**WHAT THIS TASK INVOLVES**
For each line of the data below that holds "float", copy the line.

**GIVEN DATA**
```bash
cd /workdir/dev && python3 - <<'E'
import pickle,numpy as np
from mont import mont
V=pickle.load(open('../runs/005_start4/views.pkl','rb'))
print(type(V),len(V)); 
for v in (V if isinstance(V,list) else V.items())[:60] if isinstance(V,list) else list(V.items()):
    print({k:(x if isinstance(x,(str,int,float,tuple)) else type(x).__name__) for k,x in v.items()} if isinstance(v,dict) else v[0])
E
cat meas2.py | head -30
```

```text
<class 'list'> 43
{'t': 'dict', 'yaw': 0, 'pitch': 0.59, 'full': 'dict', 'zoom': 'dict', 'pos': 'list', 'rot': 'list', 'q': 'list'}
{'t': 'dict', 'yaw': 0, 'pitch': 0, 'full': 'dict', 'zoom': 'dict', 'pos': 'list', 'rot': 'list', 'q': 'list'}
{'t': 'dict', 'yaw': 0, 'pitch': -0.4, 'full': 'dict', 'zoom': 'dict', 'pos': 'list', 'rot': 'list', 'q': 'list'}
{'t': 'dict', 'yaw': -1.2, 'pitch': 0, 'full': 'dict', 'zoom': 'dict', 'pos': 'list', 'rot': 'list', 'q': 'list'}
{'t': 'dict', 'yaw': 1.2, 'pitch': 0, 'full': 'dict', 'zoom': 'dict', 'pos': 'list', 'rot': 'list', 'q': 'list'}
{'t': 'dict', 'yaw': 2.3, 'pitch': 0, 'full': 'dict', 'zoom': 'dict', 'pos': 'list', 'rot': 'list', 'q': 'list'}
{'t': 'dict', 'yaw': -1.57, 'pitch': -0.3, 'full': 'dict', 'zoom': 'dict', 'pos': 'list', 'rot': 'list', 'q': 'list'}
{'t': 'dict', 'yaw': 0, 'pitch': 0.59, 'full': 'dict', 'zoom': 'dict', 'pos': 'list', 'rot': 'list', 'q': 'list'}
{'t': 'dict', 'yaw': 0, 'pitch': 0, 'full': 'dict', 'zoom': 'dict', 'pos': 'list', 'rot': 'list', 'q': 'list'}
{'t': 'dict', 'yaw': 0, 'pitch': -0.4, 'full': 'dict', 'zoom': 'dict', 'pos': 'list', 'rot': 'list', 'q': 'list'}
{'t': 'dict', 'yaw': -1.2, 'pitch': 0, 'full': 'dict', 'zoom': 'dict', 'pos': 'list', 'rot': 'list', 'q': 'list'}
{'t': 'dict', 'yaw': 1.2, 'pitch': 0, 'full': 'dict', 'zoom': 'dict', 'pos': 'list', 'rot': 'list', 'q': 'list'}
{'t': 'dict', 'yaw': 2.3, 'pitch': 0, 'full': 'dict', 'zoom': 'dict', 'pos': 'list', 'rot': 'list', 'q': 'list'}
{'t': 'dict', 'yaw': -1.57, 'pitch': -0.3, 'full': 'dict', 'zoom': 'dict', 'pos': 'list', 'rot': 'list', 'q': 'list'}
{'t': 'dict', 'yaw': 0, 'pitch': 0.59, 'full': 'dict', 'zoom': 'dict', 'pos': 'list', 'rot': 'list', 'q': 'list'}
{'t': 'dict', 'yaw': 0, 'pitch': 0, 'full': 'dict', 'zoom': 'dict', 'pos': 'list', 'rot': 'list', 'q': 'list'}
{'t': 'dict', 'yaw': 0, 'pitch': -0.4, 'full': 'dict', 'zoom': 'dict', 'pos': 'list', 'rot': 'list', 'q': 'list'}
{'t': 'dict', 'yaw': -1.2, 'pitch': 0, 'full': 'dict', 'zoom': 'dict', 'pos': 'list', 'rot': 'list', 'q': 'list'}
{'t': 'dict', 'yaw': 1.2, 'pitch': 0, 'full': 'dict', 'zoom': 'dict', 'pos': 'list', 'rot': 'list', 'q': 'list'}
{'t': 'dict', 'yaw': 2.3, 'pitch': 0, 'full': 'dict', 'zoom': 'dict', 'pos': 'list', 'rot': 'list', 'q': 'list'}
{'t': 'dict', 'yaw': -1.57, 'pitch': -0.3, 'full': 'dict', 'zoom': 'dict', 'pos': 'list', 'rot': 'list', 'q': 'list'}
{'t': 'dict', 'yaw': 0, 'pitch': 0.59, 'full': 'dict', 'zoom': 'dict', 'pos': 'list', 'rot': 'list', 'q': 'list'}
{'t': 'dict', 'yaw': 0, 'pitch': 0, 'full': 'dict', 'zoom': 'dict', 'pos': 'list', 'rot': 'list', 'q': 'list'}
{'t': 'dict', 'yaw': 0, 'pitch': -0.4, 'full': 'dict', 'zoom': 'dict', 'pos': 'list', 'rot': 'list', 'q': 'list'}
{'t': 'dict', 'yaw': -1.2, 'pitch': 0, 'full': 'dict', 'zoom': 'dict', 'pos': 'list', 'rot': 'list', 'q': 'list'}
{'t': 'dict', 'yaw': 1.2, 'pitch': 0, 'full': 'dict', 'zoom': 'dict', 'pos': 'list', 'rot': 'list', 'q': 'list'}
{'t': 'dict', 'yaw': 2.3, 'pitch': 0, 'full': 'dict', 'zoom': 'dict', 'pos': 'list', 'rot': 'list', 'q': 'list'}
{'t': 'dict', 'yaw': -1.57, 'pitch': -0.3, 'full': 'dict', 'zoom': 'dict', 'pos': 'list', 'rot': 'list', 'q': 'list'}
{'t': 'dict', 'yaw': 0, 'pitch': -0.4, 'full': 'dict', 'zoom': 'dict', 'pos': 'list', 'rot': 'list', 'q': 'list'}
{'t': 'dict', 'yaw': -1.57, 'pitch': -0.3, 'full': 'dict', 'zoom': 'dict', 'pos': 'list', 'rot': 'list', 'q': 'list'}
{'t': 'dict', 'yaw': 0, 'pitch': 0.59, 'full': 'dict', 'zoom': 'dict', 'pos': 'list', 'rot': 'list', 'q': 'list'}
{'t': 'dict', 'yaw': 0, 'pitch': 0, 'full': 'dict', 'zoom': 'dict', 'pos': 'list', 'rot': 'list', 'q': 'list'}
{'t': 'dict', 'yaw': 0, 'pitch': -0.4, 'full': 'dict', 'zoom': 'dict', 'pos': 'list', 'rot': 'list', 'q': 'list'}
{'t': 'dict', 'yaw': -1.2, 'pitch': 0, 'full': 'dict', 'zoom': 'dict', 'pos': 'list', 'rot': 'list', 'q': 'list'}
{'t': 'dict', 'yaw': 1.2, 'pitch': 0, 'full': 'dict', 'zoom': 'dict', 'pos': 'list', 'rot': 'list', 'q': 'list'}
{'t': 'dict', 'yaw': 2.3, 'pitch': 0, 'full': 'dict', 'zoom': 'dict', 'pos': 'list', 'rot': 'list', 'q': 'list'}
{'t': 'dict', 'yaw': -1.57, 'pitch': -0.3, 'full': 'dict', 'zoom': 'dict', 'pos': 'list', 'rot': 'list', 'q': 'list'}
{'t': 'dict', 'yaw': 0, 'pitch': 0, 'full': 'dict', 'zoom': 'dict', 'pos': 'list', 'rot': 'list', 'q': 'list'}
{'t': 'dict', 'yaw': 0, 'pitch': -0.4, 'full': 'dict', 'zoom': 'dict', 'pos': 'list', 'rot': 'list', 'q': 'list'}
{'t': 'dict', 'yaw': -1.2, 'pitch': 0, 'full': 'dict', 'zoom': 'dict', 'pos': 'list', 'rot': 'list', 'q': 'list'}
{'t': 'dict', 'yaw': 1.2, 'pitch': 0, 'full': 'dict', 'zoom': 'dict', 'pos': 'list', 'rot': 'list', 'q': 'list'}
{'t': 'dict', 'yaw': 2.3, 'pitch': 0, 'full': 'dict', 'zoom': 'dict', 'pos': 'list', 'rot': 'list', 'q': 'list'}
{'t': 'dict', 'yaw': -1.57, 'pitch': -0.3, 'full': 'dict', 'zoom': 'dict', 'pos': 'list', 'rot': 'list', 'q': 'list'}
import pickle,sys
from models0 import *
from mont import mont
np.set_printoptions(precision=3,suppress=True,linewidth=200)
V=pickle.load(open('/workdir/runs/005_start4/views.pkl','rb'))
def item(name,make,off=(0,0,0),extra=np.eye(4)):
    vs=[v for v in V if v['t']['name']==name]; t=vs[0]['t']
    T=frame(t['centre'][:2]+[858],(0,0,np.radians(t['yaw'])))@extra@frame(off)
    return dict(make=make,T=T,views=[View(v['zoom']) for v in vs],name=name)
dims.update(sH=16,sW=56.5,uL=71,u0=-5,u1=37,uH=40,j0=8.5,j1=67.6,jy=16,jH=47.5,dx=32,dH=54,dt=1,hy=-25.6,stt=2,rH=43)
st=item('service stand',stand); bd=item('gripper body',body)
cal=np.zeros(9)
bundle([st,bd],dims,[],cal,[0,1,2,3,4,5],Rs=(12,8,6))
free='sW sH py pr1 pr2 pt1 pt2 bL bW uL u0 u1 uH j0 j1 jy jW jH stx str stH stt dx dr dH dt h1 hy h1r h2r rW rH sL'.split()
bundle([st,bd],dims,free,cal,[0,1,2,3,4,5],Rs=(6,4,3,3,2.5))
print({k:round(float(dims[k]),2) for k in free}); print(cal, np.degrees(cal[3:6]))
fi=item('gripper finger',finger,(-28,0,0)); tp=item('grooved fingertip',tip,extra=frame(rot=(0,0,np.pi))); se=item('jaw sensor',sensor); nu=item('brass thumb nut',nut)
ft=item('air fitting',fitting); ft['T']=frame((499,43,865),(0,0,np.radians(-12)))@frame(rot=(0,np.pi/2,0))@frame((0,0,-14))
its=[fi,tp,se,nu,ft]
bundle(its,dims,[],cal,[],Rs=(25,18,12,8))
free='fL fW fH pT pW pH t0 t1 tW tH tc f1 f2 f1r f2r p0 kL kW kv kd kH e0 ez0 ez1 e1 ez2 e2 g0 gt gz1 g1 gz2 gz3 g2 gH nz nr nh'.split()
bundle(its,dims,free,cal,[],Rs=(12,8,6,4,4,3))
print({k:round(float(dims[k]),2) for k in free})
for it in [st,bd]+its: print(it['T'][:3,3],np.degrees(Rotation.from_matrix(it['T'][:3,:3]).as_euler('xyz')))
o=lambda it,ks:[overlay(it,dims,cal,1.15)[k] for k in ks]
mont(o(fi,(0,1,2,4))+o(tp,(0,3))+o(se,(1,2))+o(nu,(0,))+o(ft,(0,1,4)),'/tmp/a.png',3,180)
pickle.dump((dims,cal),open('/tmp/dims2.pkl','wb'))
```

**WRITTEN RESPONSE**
    print({k:(x if isinstance(x,(str,int,float,tuple)) else type(x).__name__) for k,x in v.items()} if isinstance(v,dict) else v[0])
print({k:round(float(dims[k]),2) for k in free}); print(cal, np.degrees(cal[3:6]))
print({k:round(float(dims[k]),2) for k in free})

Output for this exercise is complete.